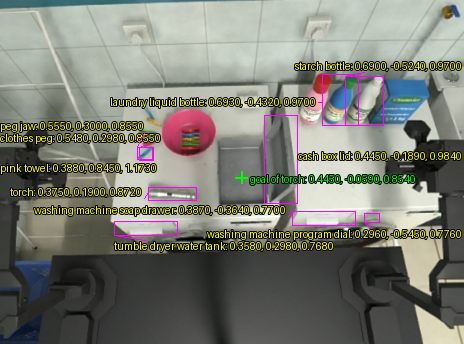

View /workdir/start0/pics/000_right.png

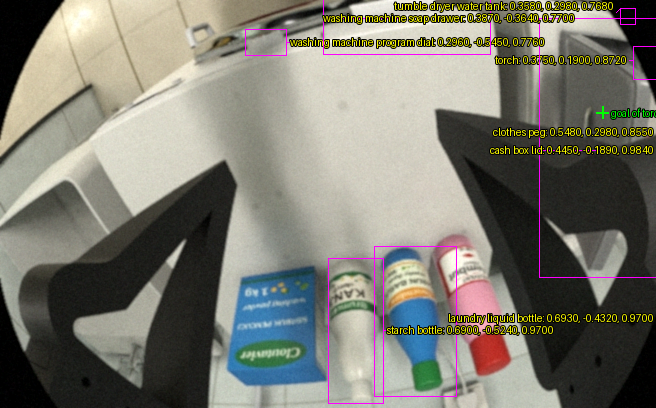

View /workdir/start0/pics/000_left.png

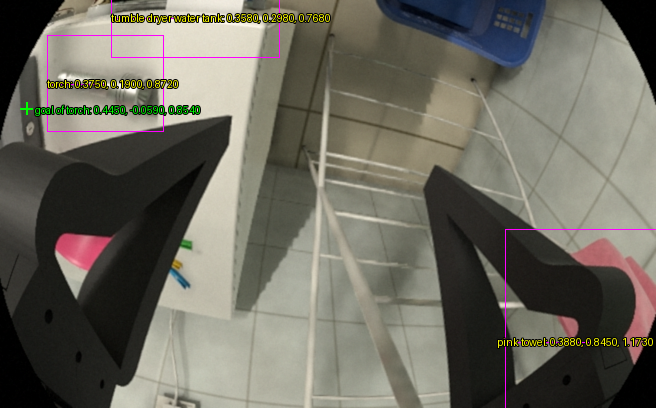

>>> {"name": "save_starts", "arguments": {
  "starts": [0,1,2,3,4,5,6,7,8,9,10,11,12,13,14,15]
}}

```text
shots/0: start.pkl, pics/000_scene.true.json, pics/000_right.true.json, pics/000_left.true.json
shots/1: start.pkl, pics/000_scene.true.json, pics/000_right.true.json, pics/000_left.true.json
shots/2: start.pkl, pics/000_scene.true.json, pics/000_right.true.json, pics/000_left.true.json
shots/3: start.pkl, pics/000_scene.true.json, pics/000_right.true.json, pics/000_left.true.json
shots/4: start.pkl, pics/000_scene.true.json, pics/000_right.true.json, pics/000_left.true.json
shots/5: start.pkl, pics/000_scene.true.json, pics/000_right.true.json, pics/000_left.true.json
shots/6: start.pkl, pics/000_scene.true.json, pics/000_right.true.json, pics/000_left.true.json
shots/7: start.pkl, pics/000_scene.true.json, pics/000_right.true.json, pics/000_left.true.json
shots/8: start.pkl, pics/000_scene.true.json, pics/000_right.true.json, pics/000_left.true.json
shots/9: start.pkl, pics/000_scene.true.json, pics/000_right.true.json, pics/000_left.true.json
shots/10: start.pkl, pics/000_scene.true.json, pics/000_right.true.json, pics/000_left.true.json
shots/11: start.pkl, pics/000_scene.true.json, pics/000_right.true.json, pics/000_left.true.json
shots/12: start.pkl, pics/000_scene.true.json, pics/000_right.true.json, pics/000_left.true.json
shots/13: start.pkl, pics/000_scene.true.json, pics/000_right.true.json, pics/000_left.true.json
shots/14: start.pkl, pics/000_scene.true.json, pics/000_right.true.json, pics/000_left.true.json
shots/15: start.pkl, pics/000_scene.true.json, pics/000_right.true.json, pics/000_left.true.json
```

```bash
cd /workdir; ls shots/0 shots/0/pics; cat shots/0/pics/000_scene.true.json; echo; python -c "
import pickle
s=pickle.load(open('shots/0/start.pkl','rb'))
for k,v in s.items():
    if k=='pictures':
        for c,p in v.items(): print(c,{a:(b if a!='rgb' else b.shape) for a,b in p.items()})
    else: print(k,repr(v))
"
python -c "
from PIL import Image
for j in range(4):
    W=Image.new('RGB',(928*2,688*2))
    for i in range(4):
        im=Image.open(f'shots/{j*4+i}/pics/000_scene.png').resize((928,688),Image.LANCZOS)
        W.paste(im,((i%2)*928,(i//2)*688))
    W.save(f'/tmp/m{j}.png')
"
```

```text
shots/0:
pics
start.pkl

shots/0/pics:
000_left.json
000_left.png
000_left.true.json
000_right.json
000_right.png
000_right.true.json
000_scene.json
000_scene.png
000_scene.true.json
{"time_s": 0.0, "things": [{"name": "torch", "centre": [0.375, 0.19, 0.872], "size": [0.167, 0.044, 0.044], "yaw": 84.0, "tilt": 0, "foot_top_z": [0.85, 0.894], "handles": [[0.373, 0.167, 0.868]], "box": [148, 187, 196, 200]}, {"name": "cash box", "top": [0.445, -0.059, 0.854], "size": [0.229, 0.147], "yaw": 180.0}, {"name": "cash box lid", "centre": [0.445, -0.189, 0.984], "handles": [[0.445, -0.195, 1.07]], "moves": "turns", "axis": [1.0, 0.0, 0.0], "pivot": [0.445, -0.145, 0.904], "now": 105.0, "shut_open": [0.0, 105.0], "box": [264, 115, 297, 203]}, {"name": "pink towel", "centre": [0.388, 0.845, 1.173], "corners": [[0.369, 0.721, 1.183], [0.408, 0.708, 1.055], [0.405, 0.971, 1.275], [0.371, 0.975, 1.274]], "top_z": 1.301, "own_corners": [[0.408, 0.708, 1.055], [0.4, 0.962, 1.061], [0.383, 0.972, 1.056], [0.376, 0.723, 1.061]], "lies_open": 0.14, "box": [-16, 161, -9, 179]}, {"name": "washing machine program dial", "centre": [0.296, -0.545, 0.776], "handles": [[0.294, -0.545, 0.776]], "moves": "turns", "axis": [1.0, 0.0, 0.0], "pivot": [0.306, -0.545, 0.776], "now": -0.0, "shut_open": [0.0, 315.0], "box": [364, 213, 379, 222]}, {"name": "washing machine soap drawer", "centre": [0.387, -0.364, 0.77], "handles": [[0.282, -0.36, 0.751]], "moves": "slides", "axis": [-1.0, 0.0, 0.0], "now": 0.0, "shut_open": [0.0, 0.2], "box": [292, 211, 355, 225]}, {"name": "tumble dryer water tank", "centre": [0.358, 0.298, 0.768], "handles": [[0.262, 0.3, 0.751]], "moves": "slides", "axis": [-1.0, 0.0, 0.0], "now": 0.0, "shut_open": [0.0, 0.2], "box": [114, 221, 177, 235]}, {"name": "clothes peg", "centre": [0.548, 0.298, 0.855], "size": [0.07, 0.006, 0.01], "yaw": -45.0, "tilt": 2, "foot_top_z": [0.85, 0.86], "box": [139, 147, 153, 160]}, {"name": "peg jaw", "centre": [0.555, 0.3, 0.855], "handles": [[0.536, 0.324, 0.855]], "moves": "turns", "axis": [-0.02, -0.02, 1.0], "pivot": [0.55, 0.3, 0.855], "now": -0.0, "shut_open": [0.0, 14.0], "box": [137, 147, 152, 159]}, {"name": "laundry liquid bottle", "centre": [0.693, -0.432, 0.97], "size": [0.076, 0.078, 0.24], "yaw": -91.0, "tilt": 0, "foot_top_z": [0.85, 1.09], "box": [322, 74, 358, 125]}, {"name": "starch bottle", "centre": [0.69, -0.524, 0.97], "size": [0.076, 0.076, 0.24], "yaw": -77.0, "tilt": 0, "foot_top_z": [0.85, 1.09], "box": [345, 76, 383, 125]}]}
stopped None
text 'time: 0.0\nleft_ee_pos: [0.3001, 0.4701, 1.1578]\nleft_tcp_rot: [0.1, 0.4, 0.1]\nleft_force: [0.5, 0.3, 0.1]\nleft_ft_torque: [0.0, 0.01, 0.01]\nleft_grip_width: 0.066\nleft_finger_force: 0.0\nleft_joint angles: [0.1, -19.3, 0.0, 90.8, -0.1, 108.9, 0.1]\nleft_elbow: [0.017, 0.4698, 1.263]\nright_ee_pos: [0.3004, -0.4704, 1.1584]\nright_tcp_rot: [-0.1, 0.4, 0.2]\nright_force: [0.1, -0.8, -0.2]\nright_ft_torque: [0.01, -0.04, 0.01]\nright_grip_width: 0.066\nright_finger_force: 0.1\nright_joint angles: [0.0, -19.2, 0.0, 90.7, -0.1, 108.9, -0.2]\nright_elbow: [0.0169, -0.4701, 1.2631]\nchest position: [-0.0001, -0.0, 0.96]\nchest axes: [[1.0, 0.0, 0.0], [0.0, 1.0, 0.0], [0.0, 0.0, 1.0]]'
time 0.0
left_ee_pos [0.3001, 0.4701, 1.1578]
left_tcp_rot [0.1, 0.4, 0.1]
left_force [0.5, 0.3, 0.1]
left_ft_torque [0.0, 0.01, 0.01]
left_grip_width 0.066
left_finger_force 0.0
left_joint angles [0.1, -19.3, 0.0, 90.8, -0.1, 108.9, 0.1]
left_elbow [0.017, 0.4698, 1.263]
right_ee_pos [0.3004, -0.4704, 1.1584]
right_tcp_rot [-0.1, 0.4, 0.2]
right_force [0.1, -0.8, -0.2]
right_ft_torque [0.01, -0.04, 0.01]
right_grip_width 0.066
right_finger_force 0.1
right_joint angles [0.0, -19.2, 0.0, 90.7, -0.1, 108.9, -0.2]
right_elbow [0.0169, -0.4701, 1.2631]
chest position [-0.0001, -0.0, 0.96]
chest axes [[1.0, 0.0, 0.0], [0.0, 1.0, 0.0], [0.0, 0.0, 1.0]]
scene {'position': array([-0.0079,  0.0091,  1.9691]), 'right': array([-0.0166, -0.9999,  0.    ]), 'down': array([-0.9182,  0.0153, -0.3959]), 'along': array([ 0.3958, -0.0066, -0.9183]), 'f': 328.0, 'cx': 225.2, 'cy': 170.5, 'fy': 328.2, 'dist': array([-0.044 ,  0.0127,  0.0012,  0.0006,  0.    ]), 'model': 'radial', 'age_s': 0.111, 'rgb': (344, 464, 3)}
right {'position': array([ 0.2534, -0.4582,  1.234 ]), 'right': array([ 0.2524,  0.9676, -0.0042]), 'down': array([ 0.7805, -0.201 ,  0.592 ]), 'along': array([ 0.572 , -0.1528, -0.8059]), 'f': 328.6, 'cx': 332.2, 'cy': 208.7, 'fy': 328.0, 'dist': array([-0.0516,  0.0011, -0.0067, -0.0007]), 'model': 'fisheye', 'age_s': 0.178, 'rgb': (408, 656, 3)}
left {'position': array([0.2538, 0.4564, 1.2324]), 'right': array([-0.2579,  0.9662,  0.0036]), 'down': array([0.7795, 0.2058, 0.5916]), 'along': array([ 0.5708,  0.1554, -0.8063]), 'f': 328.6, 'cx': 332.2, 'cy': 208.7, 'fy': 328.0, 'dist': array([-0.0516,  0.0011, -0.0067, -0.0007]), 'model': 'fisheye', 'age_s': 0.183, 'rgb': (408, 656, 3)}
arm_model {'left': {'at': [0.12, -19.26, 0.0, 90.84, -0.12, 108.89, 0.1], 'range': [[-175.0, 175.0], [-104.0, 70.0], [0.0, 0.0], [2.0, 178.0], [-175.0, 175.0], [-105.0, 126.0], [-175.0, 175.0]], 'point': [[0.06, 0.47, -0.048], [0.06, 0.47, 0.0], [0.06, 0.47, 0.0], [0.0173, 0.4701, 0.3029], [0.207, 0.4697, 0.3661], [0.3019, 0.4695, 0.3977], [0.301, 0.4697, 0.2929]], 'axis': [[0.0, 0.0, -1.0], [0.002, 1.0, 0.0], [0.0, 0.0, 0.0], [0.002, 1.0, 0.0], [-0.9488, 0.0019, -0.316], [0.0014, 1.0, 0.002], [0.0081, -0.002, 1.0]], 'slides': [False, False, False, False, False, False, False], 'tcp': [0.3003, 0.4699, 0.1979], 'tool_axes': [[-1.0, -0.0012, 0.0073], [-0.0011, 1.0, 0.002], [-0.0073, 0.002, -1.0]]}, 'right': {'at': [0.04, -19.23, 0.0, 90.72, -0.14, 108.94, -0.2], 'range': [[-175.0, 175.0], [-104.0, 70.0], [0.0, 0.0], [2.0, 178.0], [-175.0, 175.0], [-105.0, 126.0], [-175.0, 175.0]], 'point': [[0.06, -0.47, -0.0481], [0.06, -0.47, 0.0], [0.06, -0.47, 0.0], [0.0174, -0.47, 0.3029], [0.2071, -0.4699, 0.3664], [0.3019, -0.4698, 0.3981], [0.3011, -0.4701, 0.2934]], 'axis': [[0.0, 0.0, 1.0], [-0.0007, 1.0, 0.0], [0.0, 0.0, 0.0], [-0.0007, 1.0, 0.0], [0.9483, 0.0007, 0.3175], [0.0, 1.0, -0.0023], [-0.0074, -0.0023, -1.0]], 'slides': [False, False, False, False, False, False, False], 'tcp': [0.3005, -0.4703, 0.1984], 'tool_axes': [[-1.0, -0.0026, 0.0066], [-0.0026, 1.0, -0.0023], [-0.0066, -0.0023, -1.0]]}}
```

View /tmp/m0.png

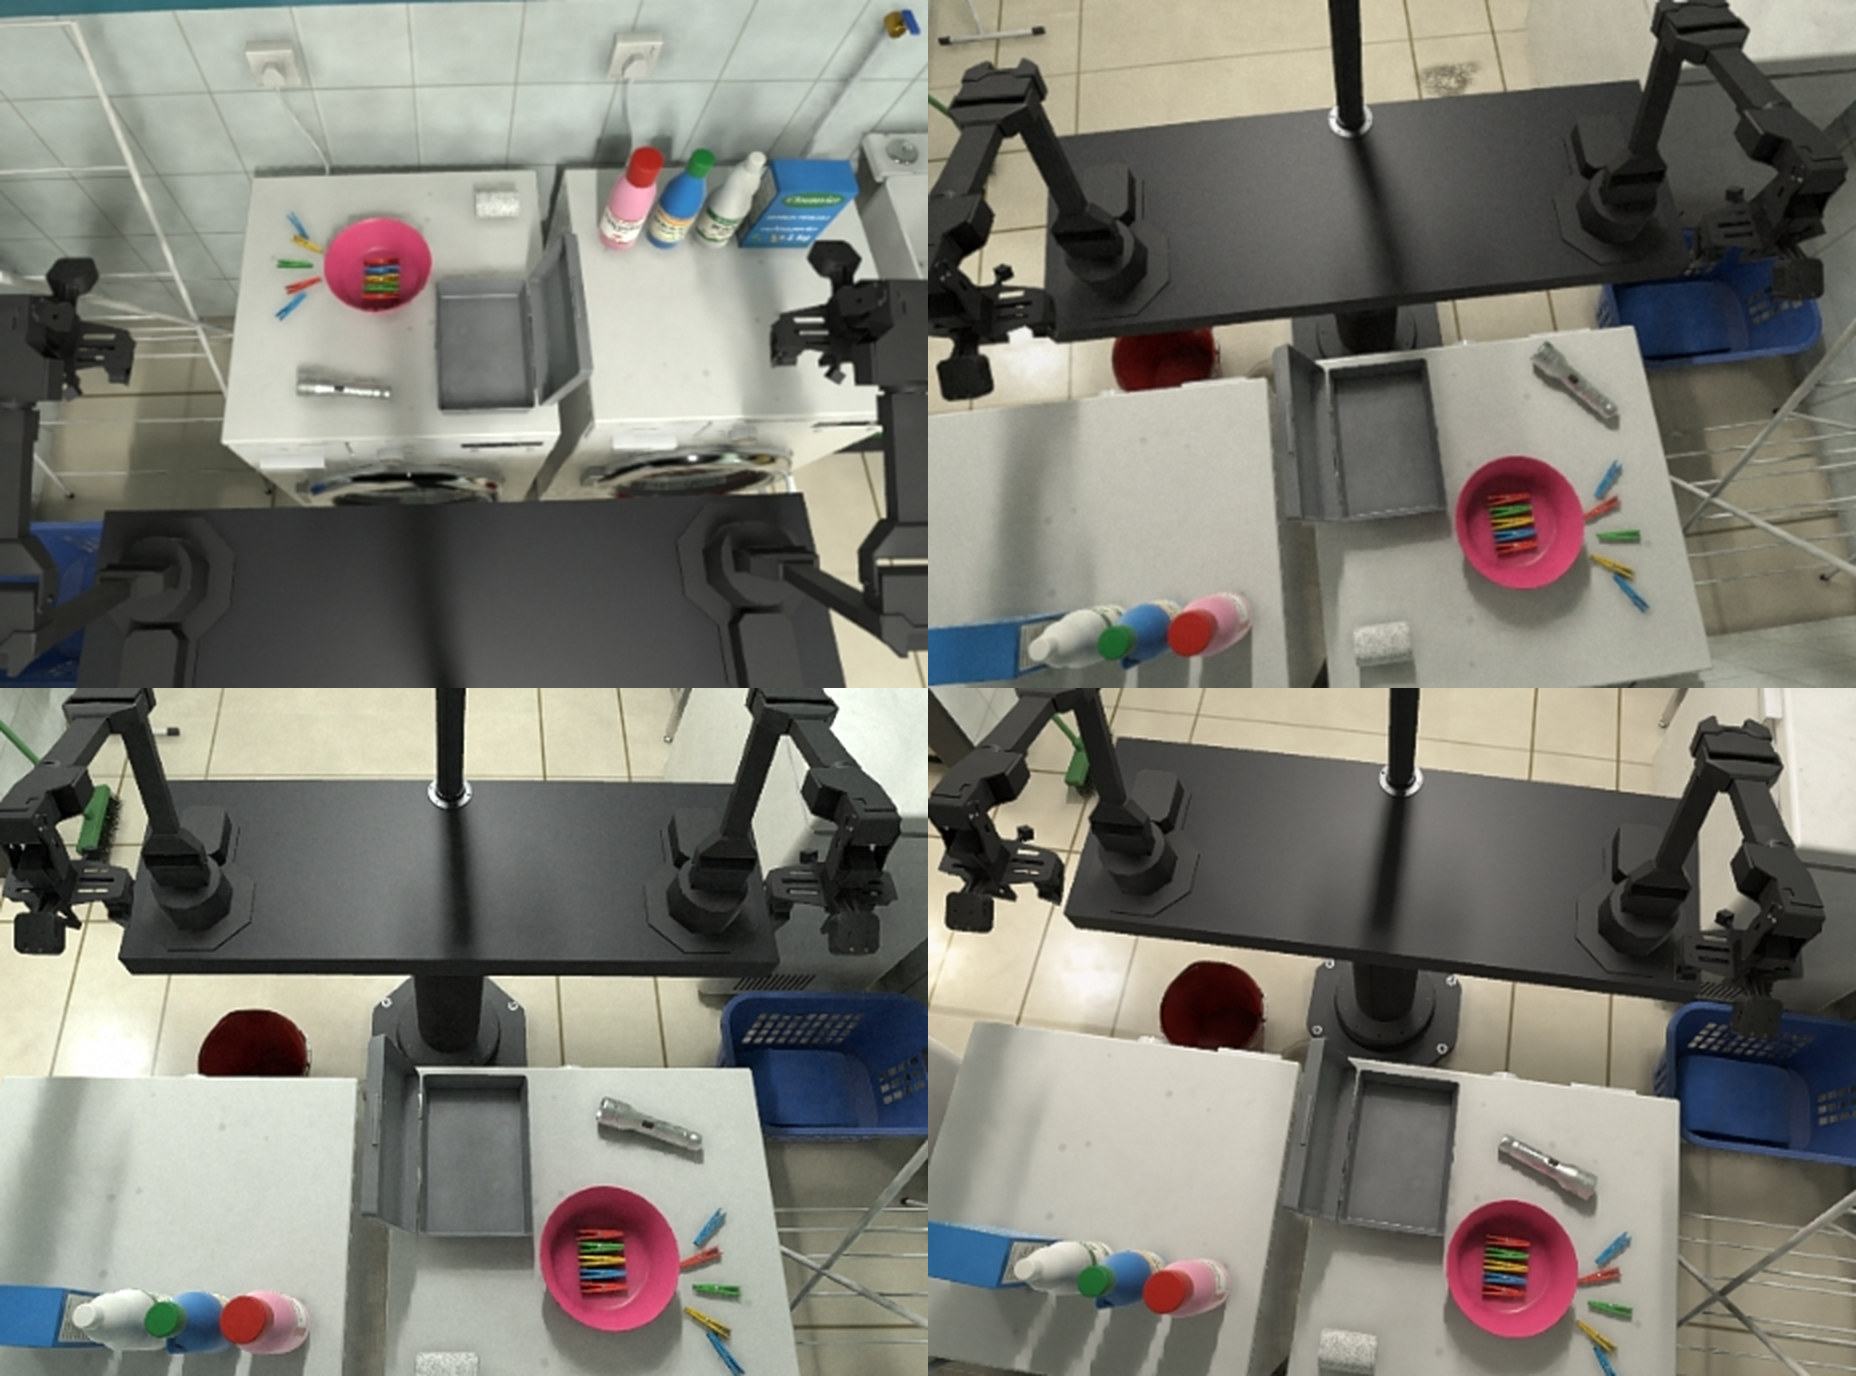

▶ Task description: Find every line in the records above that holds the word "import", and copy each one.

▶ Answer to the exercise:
import pickle
from PIL import Image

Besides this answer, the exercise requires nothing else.